El cómo va a vivir en primera persona la enfermedad partiendo de ese precedente es una cuestión abierta que depende de quien va a realizar un acompañamiento profesional de su padecimiento y como lo va a hacer.
El profesional se va a tener que situar al otro lado de la camilla. Esto puede desencadenar diversas reacciones como tratar de controlar la enfermedad y vigilar a sus cuidadores, aunque tampoco es infrecuente que pueda “rendir” sus defensas de modo que incluso renuncien a participar en cualquier decisión en relación a su propio tratamiento e hasta es posible que no soliciten detalles de su diagnóstico o de su tratamiento, para sorpresa de los colegas más concienciados con la participación del paciente.

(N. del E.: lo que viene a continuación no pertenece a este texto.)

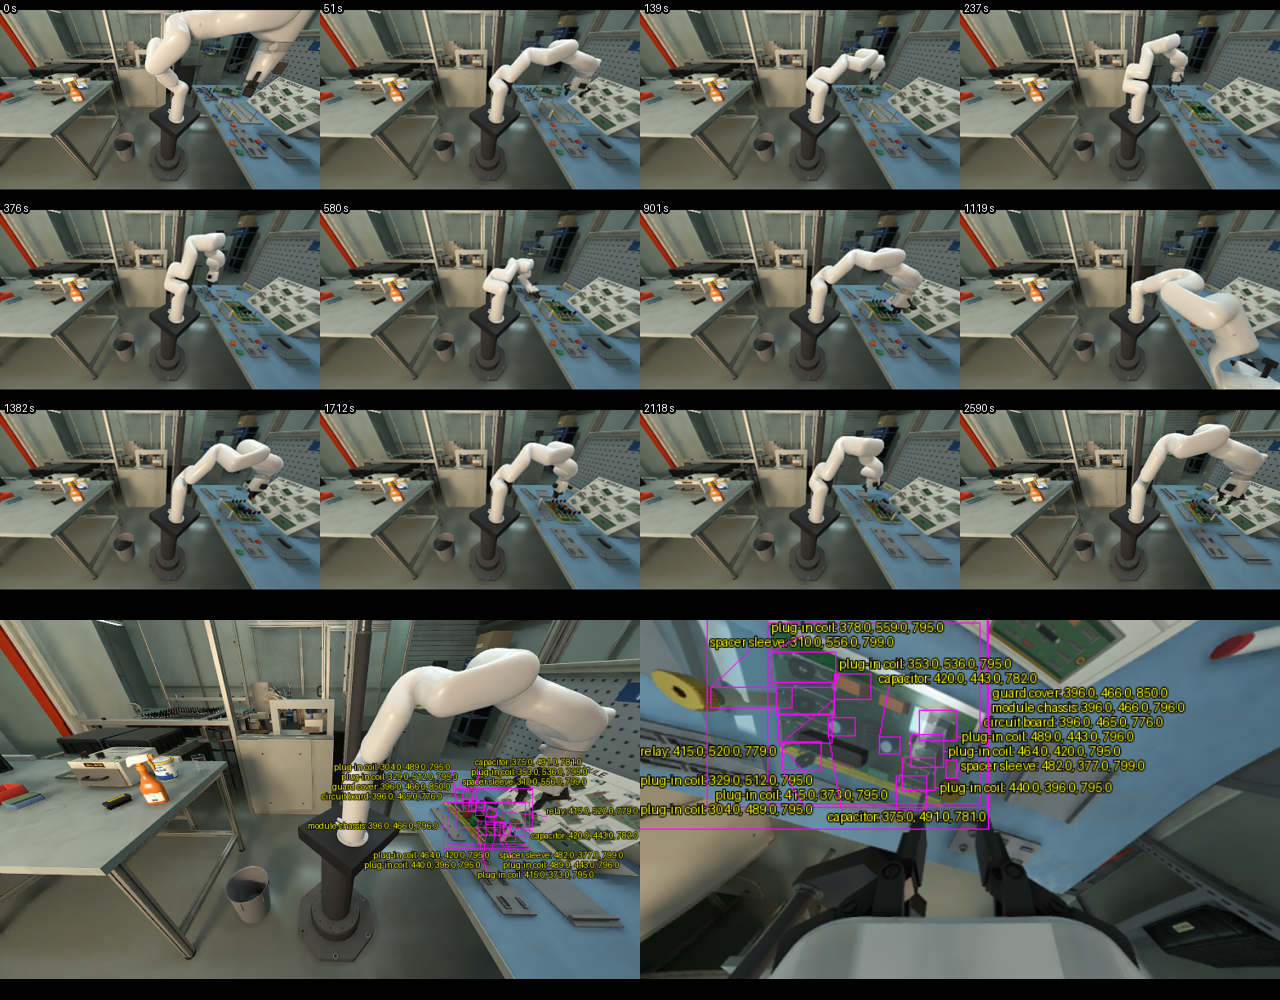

Se puede aprender el valor de los gestos de simpatía y apoyo de los que le cuidan y la importancia de los pequeños detalles. Pueden volverse sensibles a la falta de privacidad y a la no tan infrecuente deshumanización de la atención sanitaria.
Todo esto debería ayudar al médico
enfermo a ser más sensibles y compasivos con sus pacientes, pero esta
transformación no siempre esta exenta de efectos secundarios. Es posible
que el médico tenga dificultades para alcanzar una cierta distancia
terapéutica que es imprescindible en la atención médica y obstaculice la
posibilidad de realizar una disociación instrumental alejándose,
aunque sin perder del todo contacto con ellos, de sus sentimientos para
evitar “actuarlos” en la consulta.
En fin la enfermedad es para el médico y sus cuidadores un reto. De cómo
se afronte por ambos dependen las consecuencias para el protagonista.
En cualquier caso la educación dirigida a sensibilizar a los médicos
ante el sufrimiento y desarrollar su capacidad de llevar a cabo una
atención humana no puede depender la ocurrencia de eventos patológicos
personales sino que disponemos de otras estrategias y recursos que deben
incorporarse a la educación médica a todos los niveles.